Kategorie Bild Tooling
Zurück zur Übersicht

direnv ist ein netter Helfer

Wie direnv dir bei Umgebungsvariablen, Sicherheit und unterschiedlichen PHP-Versionen hilft.

direnv ist für mich ein netter Helfer, der so simpel ist, dass ich früher nie auf die Idee gekommen wäre, so etwas in diese Richtung selbst zu bauen. Ich wusste nicht, dass ich das brauche, bis ich es genutzt habe. Seitdem hat es meinen Alltag mit Projekten spürbar einfacher gemacht.

Es lädt einfach Umgebungsvariablen abhängig von dem Verzeichnis in dem ich mich befinde. (Ja source .env) geht auch, aber so ist es einfacher.

Warum direnv Entwicklern hilft

direnv vereinfacht die Verwaltung von Projekten auf verschiedene Weise, indem es den Umgang mit Umgebungsvariablen automatisiert, isoliert und sicherer macht.

1. Automatisches Laden und Entladen

Sobald man in ein Projektverzeichnis wechselt, lädt direnv automatisch die Umgebungsvariablen aus einer .envrc Datei und entfernt sie sofort wieder, sobald man das Verzeichnis verlässt. Das erspart Entwicklern das manuelle Setzen und Löschen von Variablen bei jedem Projektwechsel.

2. Saubere globale Konfiguration

Projektspezifische Variablen bleiben genau dort, wo sie hingehören, im Projektordner. Dadurch wird verhindert, dass die globale ~/.profile Datei des Systems mit unzähligen Variablen überladen wird.

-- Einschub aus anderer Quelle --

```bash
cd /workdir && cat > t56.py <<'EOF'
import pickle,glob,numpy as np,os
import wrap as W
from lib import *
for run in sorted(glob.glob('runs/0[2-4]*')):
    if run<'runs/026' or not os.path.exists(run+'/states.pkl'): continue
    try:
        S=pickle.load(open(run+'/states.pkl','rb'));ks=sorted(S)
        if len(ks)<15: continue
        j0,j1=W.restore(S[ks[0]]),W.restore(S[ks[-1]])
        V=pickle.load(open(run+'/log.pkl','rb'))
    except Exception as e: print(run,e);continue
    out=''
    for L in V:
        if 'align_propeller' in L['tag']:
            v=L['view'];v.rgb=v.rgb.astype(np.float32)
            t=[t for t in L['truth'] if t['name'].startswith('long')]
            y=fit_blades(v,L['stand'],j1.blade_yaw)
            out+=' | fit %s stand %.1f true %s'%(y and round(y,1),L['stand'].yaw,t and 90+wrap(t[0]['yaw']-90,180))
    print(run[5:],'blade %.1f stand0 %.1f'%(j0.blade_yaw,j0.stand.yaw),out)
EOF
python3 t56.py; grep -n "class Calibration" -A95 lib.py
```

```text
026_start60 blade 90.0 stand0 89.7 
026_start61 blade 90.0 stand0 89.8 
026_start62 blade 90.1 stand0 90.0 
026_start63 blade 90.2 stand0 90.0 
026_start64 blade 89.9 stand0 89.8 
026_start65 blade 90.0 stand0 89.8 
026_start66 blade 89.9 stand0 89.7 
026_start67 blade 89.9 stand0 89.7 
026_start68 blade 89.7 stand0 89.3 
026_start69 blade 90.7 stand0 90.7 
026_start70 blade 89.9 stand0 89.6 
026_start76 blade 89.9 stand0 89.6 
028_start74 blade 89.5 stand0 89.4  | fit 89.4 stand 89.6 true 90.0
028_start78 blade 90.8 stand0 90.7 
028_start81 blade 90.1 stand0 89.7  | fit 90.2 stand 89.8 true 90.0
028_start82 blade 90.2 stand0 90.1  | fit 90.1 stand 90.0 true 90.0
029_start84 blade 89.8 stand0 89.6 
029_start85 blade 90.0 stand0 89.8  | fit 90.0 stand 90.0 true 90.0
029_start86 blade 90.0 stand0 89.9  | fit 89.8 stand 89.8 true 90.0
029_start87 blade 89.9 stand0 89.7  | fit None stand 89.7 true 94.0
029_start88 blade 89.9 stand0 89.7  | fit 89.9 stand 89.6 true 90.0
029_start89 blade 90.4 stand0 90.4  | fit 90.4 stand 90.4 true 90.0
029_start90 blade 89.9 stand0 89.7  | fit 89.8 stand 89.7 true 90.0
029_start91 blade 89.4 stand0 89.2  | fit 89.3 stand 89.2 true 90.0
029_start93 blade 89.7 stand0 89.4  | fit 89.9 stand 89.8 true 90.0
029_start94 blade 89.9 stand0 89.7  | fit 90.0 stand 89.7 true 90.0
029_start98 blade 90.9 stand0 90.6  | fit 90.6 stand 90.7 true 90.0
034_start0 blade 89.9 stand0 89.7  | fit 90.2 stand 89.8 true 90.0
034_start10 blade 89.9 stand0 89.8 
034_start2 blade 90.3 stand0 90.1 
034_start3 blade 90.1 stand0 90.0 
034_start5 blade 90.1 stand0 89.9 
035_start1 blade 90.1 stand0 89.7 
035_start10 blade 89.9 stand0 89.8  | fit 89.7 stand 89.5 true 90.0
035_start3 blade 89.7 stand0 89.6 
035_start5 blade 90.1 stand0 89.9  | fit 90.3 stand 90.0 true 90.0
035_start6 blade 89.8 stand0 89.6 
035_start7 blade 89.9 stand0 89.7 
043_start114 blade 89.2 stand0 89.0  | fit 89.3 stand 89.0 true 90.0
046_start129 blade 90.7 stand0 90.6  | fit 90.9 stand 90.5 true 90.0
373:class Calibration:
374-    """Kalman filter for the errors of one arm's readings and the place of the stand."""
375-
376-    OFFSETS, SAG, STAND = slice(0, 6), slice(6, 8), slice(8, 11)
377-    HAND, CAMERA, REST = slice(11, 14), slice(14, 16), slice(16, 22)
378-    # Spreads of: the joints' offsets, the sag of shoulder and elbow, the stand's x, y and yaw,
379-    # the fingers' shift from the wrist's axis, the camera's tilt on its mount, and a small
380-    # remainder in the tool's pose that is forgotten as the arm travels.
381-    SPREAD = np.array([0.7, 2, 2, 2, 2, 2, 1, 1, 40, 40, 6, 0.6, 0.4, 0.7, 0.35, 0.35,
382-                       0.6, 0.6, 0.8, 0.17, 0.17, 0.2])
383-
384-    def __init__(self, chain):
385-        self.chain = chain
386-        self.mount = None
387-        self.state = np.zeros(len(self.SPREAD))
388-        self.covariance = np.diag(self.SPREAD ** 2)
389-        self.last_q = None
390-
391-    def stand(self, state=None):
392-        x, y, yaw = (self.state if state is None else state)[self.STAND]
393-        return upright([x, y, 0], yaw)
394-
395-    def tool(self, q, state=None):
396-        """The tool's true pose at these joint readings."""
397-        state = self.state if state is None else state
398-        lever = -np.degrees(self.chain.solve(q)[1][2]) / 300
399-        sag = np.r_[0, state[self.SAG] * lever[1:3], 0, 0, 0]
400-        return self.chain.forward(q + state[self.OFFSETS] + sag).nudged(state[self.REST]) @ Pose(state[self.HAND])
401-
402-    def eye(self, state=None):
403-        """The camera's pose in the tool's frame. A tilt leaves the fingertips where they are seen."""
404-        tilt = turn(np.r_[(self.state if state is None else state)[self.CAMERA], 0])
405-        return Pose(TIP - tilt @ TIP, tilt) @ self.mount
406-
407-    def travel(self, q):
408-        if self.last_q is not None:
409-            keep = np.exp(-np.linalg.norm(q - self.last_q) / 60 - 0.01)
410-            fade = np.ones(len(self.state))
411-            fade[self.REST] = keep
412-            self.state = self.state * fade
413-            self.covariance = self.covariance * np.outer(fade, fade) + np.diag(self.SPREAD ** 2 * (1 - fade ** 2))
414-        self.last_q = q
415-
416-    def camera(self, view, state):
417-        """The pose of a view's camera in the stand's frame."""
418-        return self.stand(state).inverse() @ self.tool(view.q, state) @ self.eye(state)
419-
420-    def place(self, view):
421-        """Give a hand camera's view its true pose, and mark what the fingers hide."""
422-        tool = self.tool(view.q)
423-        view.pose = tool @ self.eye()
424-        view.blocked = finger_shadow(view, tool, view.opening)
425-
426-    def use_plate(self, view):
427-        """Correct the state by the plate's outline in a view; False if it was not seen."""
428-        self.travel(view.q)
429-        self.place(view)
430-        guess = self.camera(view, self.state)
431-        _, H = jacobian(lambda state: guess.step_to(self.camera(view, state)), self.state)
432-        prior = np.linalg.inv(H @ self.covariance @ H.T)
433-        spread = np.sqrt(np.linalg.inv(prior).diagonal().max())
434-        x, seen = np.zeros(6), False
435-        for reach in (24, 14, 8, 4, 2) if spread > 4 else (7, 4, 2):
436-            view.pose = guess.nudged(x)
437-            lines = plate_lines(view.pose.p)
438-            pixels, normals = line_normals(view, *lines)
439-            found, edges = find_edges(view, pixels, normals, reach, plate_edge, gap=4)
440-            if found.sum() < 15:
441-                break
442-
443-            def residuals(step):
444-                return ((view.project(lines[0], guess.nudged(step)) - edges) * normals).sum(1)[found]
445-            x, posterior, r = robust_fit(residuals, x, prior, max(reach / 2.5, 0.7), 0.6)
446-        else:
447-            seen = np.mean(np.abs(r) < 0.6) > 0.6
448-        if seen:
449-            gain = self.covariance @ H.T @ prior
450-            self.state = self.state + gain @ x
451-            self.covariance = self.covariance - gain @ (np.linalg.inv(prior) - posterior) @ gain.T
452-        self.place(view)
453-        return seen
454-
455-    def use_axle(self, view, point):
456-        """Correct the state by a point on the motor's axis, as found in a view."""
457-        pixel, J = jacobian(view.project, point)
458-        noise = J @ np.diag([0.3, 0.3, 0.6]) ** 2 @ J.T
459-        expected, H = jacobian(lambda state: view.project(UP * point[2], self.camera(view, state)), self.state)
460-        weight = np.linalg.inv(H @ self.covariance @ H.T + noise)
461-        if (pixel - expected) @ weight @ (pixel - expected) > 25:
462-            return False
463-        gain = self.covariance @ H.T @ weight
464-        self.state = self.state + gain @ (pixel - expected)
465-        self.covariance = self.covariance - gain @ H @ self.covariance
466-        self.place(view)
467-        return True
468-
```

3. Vermeidung typischer Entwicklerfehler

direnv bringt eine Standardbibliothek mit nützlichen Hilfsfunktionen mit, die wiederkehrende Aufgaben vereinfachen. Anstatt den fehleranfälligen und langen Befehl export PATH=$PWD/bin:$PATH tippen zu müssen, kann man einfach PATH_add bin verwenden. Das schützt vor typischen Syntaxfehlern wie $PATH=bin.

4. Isolierte Entwicklungsumgebungen

direnv ermöglicht die sehr einfache Erstellung von isolierten Umgebungen für jedes einzelne Projekt. Da es sprachenunabhängig ist, kann es für verschiedene Sprachen genutzt werden, um spezifische Tools wie rbenv für Ruby oder pyenv für Python zu nutzen.

5. Unterschiedliche PHP-Versionen und Jira CLI pro Projekt

direnv hilft mir auch auf der Konsole unterschiedliche PHP-Versionen zu nutzen. Gerade bei mehreren Projekten ist das sehr hilfreich, weil ich ohne Docker, der nicht immer direkt klappt, schnell eine andere PHP-Version festlegen kann, wenn mehrere Versionen installiert sind.

Eine typische .envrc-Datei sieht bei mir so aus:

export PATH="/opt/homebrew/opt/php@8.4/bin:/opt/homebrew/opt/php@8.4/sbin:$PATH"
export PHP_BIN="/opt/homebrew/opt/php@8.4/bin/php"
export PHP_INI_SCAN_DIR="$PWD/php.d"
 
export JIRA_CONFIG_FILE=./.jira.yaml

Ich nutze direnv außerdem sehr gerne, um die Jira CLI ordnerbasiert einzustellen. So kann ich unterschiedliche Jira-Systeme ansteuern, je nachdem, in welchem Projektordner ich mich befinde.

6. Eingebaute Sicherheit

Um zu verhindern, dass fremder oder schädlicher Code unbemerkt ausgeführt wird, blockiert direnv das Laden neuer oder geänderter .envrc Dateien zunächst. Man muss diese Dateien, sofern man ihnen vertraut, erst ausdrücklich mit dem Befehl direnv allow . freigeben.

Fazit

direnv nimmt Entwicklern die Routinearbeit ab und sorgt für klarere Projektgrenzen. Ich nutze es inzwischen in jedem neuen Projekt, weil es schnell Sicherheit und Struktur schafft.